In 1980, Lee Strobel was an investigative journalist at the top of his game. He just received a promotion at the Chicago Tribune following his coverage of the high-profile Ford Pinto trial. After a harrowing incident in which the Strobels' daughter Allison nearly died, Leslie starts attending the Willow Creek Community Church, much to her atheist husband's chagrin. Subsequently, Lee decides to put his expertise in investigative journalism into a special project: proving the resurrection of Jesus did not happen and Christianity is simply a cult. This causes much tension with the rest of his family.

Lee interviews various religious scholars as well as medical professionals who share his scepticism. Along the way, his wife gives birth to their son Kyle, his father passes on and an investigation into the shooting of a police officer goes pear-shaped.

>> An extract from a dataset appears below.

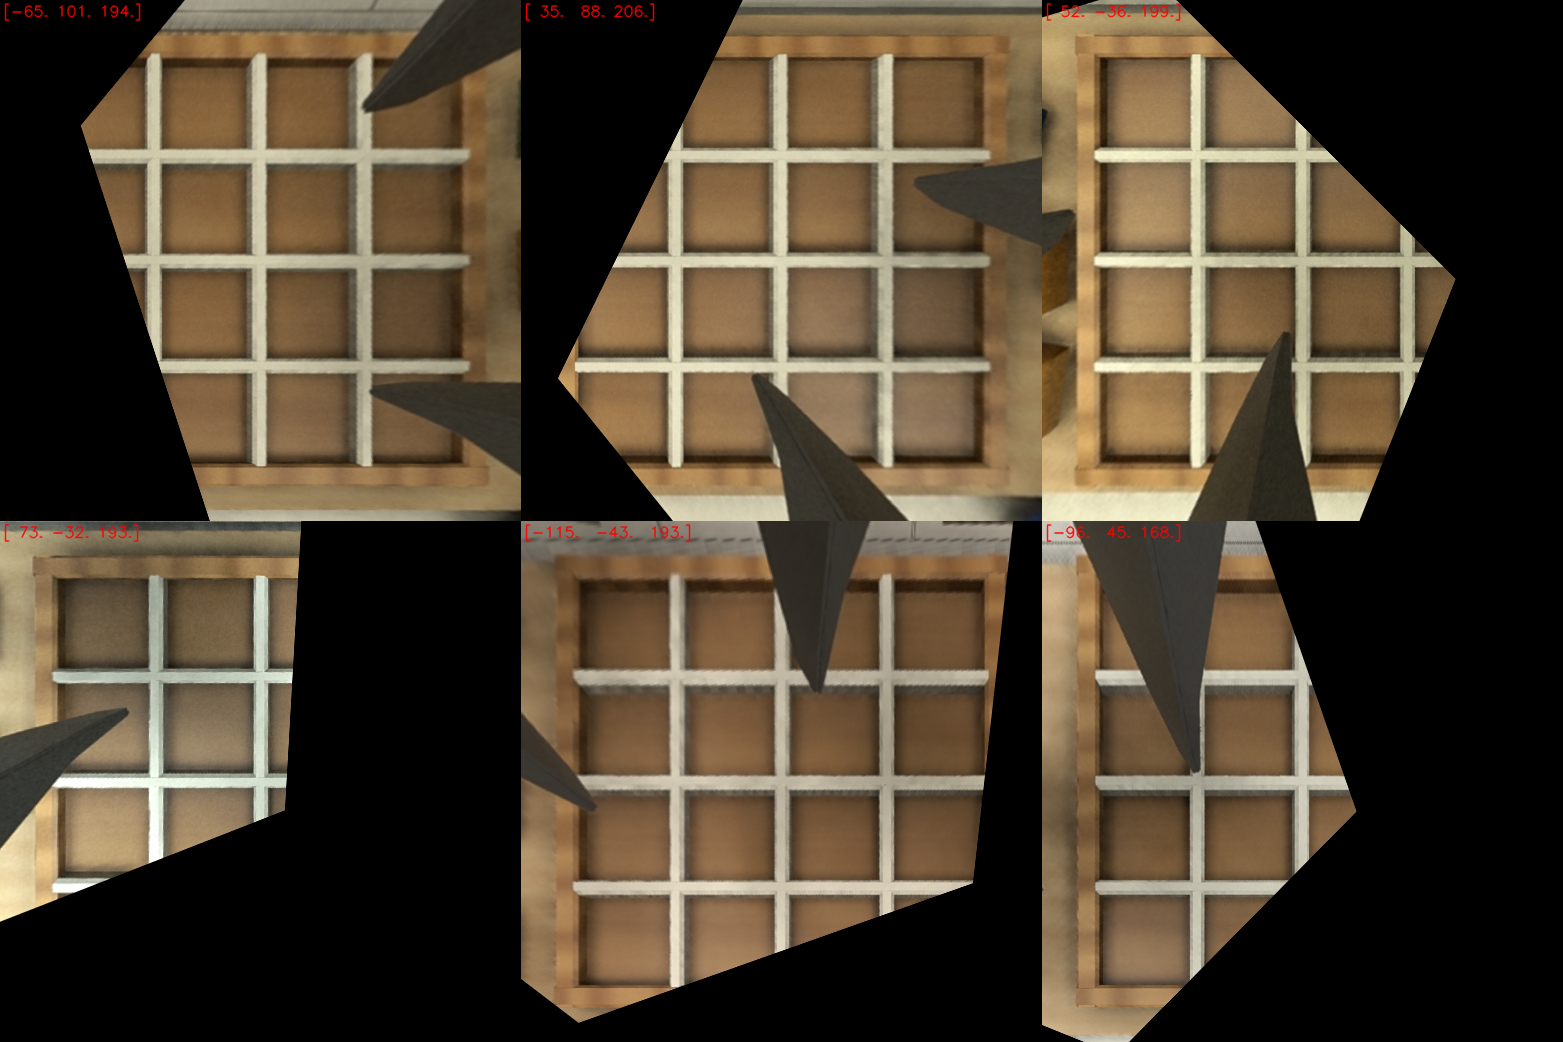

Finally, Lee becomes convinced of Jesus' existence and his resurrection and starts going to church with his wife and their two young children. He resigns from his job with the newspaper and turns to writing books, the first being The Case for Christ.

Incredible journey: Investigative journalist Lee Strobel went from avowed atheist to devout Christian while seeking to disprove theories about the Resurrection of Jesus.


Gunn's cinematography is simply breathtaking in The Case for Christ, creating a serious melodrama balanced out with several humorous moments woven into the narrative. Vogel puts in a convincing performance as the staunchly atheist Lee, who only ever believes logic and hard facts and takes pride in his work as an investigative journalist. It is hard not to draw parallels between him and the apostle Paul. Both experienced conversion under the most difficult circumstances.

This movie would certainly appeal to those interested in the Christian faith. It opens officially in Perth on 4 May.